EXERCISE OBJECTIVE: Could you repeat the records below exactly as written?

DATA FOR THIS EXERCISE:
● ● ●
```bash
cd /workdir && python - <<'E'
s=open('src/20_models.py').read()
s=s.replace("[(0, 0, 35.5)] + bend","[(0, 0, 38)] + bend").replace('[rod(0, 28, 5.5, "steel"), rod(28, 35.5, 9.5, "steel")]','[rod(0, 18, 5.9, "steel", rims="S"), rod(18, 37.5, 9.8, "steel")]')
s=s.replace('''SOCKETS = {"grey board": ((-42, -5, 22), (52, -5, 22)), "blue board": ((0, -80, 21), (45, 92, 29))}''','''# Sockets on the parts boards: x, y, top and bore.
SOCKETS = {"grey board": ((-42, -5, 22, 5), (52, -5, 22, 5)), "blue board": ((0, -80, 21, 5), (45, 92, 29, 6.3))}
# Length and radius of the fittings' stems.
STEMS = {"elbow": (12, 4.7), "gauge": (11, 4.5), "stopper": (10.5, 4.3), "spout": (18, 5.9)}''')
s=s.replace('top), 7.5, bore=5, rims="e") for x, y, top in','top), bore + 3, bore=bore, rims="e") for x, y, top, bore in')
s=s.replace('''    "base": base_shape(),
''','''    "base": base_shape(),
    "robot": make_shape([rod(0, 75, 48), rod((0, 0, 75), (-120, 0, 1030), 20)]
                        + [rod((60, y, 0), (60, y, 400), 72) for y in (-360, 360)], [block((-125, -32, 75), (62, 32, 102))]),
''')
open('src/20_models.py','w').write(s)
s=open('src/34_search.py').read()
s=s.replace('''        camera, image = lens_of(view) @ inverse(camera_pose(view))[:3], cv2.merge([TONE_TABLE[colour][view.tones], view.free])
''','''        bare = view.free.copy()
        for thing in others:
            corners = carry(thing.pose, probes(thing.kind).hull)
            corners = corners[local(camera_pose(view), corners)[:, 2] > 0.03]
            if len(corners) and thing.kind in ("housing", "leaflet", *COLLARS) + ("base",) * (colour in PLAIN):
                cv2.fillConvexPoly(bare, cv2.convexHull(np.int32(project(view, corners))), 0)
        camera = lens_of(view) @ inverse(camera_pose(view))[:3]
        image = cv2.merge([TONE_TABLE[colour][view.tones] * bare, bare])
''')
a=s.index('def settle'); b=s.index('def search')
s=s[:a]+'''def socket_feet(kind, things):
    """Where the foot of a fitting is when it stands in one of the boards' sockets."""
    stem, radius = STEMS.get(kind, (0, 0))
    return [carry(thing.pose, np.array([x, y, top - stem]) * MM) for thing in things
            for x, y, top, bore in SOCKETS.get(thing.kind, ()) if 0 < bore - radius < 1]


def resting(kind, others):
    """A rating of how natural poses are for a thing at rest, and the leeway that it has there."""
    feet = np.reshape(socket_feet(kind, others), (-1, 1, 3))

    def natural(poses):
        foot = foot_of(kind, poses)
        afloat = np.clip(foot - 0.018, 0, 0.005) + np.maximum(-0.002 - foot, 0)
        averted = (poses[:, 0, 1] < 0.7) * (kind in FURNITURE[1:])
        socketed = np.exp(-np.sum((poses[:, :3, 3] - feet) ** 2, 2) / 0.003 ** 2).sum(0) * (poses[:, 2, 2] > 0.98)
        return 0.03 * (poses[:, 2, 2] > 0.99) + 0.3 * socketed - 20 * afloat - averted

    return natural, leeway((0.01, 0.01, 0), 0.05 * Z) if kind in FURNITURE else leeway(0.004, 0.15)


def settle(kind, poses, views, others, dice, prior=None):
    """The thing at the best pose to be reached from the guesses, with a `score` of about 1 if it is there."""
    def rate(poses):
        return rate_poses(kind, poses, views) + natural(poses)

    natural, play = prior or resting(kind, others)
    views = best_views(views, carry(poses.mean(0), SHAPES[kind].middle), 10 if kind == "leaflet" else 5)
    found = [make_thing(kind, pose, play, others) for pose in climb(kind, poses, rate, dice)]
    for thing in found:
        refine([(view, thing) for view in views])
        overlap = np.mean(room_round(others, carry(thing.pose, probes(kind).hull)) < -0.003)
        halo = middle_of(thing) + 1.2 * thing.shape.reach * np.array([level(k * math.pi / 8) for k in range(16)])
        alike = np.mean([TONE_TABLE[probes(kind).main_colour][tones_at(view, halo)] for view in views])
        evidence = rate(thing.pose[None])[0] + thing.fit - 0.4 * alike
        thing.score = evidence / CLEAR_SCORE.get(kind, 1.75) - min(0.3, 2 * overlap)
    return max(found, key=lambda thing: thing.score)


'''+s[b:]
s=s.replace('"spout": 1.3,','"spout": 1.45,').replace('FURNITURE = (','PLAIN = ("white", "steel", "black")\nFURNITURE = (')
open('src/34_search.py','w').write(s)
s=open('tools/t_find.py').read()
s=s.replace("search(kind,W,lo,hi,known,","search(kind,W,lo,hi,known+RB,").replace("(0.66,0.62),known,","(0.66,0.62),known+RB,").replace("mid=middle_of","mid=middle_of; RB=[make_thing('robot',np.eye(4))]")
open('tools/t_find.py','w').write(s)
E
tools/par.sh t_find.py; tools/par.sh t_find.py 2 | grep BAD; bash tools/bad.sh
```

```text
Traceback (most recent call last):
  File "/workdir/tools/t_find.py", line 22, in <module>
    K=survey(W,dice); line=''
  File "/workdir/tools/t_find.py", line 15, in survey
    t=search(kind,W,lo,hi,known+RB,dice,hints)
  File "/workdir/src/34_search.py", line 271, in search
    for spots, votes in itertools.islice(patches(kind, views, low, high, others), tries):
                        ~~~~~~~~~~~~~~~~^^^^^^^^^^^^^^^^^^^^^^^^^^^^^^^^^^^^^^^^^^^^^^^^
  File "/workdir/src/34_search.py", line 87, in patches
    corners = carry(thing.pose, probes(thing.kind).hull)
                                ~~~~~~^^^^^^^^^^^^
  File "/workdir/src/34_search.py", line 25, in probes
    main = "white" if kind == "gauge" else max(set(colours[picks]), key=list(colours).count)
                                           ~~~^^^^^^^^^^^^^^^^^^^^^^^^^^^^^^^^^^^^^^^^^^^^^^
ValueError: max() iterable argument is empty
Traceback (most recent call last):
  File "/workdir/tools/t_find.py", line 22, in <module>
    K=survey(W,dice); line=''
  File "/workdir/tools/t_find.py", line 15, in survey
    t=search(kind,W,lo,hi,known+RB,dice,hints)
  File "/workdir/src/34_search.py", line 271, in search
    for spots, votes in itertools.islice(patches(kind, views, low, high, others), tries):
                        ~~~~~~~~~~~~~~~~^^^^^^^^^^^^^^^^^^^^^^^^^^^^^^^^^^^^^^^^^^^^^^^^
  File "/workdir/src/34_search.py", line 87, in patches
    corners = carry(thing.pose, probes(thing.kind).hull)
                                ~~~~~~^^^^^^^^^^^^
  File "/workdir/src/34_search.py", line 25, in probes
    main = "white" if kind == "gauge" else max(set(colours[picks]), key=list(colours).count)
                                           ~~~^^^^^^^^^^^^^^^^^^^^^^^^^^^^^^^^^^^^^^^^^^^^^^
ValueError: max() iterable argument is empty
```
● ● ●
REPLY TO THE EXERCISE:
```bash
cd /workdir && python - <<'E'
s=open('src/20_models.py').read()
s=s.replace("[(0, 0, 35.5)] + bend","[(0, 0, 38)] + bend").replace('[rod(0, 28, 5.5, "steel"), rod(28, 35.5, 9.5, "steel")]','[rod(0, 18, 5.9, "steel", rims="S"), rod(18, 37.5, 9.8, "steel")]')
s=s.replace('''SOCKETS = {"grey board": ((-42, -5, 22), (52, -5, 22)), "blue board": ((0, -80, 21), (45, 92, 29))}''','''# Sockets on the parts boards: x, y, top and bore.
SOCKETS = {"grey board": ((-42, -5, 22, 5), (52, -5, 22, 5)), "blue board": ((0, -80, 21, 5), (45, 92, 29, 6.3))}
# Length and radius of the fittings' stems.
STEMS = {"elbow": (12, 4.7), "gauge": (11, 4.5), "stopper": (10.5, 4.3), "spout": (18, 5.9)}''')
s=s.replace('top), 7.5, bore=5, rims="e") for x, y, top in','top), bore + 3, bore=bore, rims="e") for x, y, top, bore in')
s=s.replace('''    "base": base_shape(),
''','''    "base": base_shape(),
    "robot": make_shape([rod(0, 75, 48), rod((0, 0, 75), (-120, 0, 1030), 20)]
                        + [rod((60, y, 0), (60, y, 400), 72) for y in (-360, 360)], [block((-125, -32, 75), (62, 32, 102))]),
''')
open('src/20_models.py','w').write(s)
s=open('src/34_search.py').read()
s=s.replace('''        camera, image = lens_of(view) @ inverse(camera_pose(view))[:3], cv2.merge([TONE_TABLE[colour][view.tones], view.free])
''','''        bare = view.free.copy()
        for thing in others:
            corners = carry(thing.pose, probes(thing.kind).hull)
            corners = corners[local(camera_pose(view), corners)[:, 2] > 0.03]
            if len(corners) and thing.kind in ("housing", "leaflet", *COLLARS) + ("base",) * (colour in PLAIN):
                cv2.fillConvexPoly(bare, cv2.convexHull(np.int32(project(view, corners))), 0)
        camera = lens_of(view) @ inverse(camera_pose(view))[:3]
        image = cv2.merge([TONE_TABLE[colour][view.tones] * bare, bare])
''')
a=s.index('def settle'); b=s.index('def search')
s=s[:a]+'''def socket_feet(kind, things):
    """Where the foot of a fitting is when it stands in one of the boards' sockets."""
    stem, radius = STEMS.get(kind, (0, 0))
    return [carry(thing.pose, np.array([x, y, top - stem]) * MM) for thing in things
            for x, y, top, bore in SOCKETS.get(thing.kind, ()) if 0 < bore - radius < 1]


def resting(kind, others):
    """A rating of how natural poses are for a thing at rest, and the leeway that it has there."""
    feet = np.reshape(socket_feet(kind, others), (-1, 1, 3))

    def natural(poses):
        foot = foot_of(kind, poses)
        afloat = np.clip(foot - 0.018, 0, 0.005) + np.maximum(-0.002 - foot, 0)
        averted = (poses[:, 0, 1] < 0.7) * (kind in FURNITURE[1:])
        socketed = np.exp(-np.sum((poses[:, :3, 3] - feet) ** 2, 2) / 0.003 ** 2).sum(0) * (poses[:, 2, 2] > 0.98)
        return 0.03 * (poses[:, 2, 2] > 0.99) + 0.3 * socketed - 20 * afloat - averted

    return natural, leeway((0.01, 0.01, 0), 0.05 * Z) if kind in FURNITURE else leeway(0.004, 0.15)


def settle(kind, poses, views, others, dice, prior=None):
    """The thing at the best pose to be reached from the guesses, with a `score` of about 1 if it is there."""
    def rate(poses):
        return rate_poses(kind, poses, views) + natural(poses)

    natural, play = prior or resting(kind, others)
    views = best_views(views, carry(poses.mean(0), SHAPES[kind].middle), 10 if kind == "leaflet" else 5)
    found = [make_thing(kind, pose, play, others) for pose in climb(kind, poses, rate, dice)]
    for thing in found:
        refine([(view, thing) for view in views])
        overlap = np.mean(room_round(others, carry(thing.pose, probes(kind).hull)) < -0.003)
        halo = middle_of(thing) + 1.2 * thing.shape.reach * np.array([level(k * math.pi / 8) for k in range(16)])
        alike = np.mean([TONE_TABLE[probes(kind).main_colour][tones_at(view, halo)] for view in views])
        evidence = rate(thing.pose[None])[0] + thing.fit - 0.4 * alike
        thing.score = evidence / CLEAR_SCORE.get(kind, 1.75) - min(0.3, 2 * overlap)
    return max(found, key=lambda thing: thing.score)


'''+s[b:]
s=s.replace('"spout": 1.3,','"spout": 1.45,').replace('FURNITURE = (','PLAIN = ("white", "steel", "black")\nFURNITURE = (')
open('src/34_search.py','w').write(s)
s=open('tools/t_find.py').read()
s=s.replace("search(kind,W,lo,hi,known,","search(kind,W,lo,hi,known+RB,").replace("(0.66,0.62),known,","(0.66,0.62),known+RB,").replace("mid=middle_of","mid=middle_of; RB=[make_thing('robot',np.eye(4))]")
open('tools/t_find.py','w').write(s)
E
tools/par.sh t_find.py; tools/par.sh t_find.py 2 | grep BAD; bash tools/bad.sh
```

```text
Traceback (most recent call last):
  File "/workdir/tools/t_find.py", line 22, in <module>
    K=survey(W,dice); line=''
  File "/workdir/tools/t_find.py", line 15, in survey
    t=search(kind,W,lo,hi,known+RB,dice,hints)
  File "/workdir/src/34_search.py", line 271, in search
    for spots, votes in itertools.islice(patches(kind, views, low, high, others), tries):
                        ~~~~~~~~~~~~~~~~^^^^^^^^^^^^^^^^^^^^^^^^^^^^^^^^^^^^^^^^^^^^^^^^
  File "/workdir/src/34_search.py", line 87, in patches
    corners = carry(thing.pose, probes(thing.kind).hull)
                                ~~~~~~^^^^^^^^^^^^
  File "/workdir/src/34_search.py", line 25, in probes
    main = "white" if kind == "gauge" else max(set(colours[picks]), key=list(colours).count)
                                           ~~~^^^^^^^^^^^^^^^^^^^^^^^^^^^^^^^^^^^^^^^^^^^^^^
ValueError: max() iterable argument is empty
Traceback (most recent call last):
  File "/workdir/tools/t_find.py", line 22, in <module>
    K=survey(W,dice); line=''
  File "/workdir/tools/t_find.py", line 15, in survey
    t=search(kind,W,lo,hi,known+RB,dice,hints)
  File "/workdir/src/34_search.py", line 271, in search
    for spots, votes in itertools.islice(patches(kind, views, low, high, others), tries):
                        ~~~~~~~~~~~~~~~~^^^^^^^^^^^^^^^^^^^^^^^^^^^^^^^^^^^^^^^^^^^^^^^^
  File "/workdir/src/34_search.py", line 87, in patches
    corners = carry(thing.pose, probes(thing.kind).hull)
                                ~~~~~~^^^^^^^^^^^^
  File "/workdir/src/34_search.py", line 25, in probes
    main = "white" if kind == "gauge" else max(set(colours[picks]), key=list(colours).count)
                                           ~~~^^^^^^^^^^^^^^^^^^^^^^^^^^^^^^^^^^^^^^^^^^^^^^
ValueError: max() iterable argument is empty
```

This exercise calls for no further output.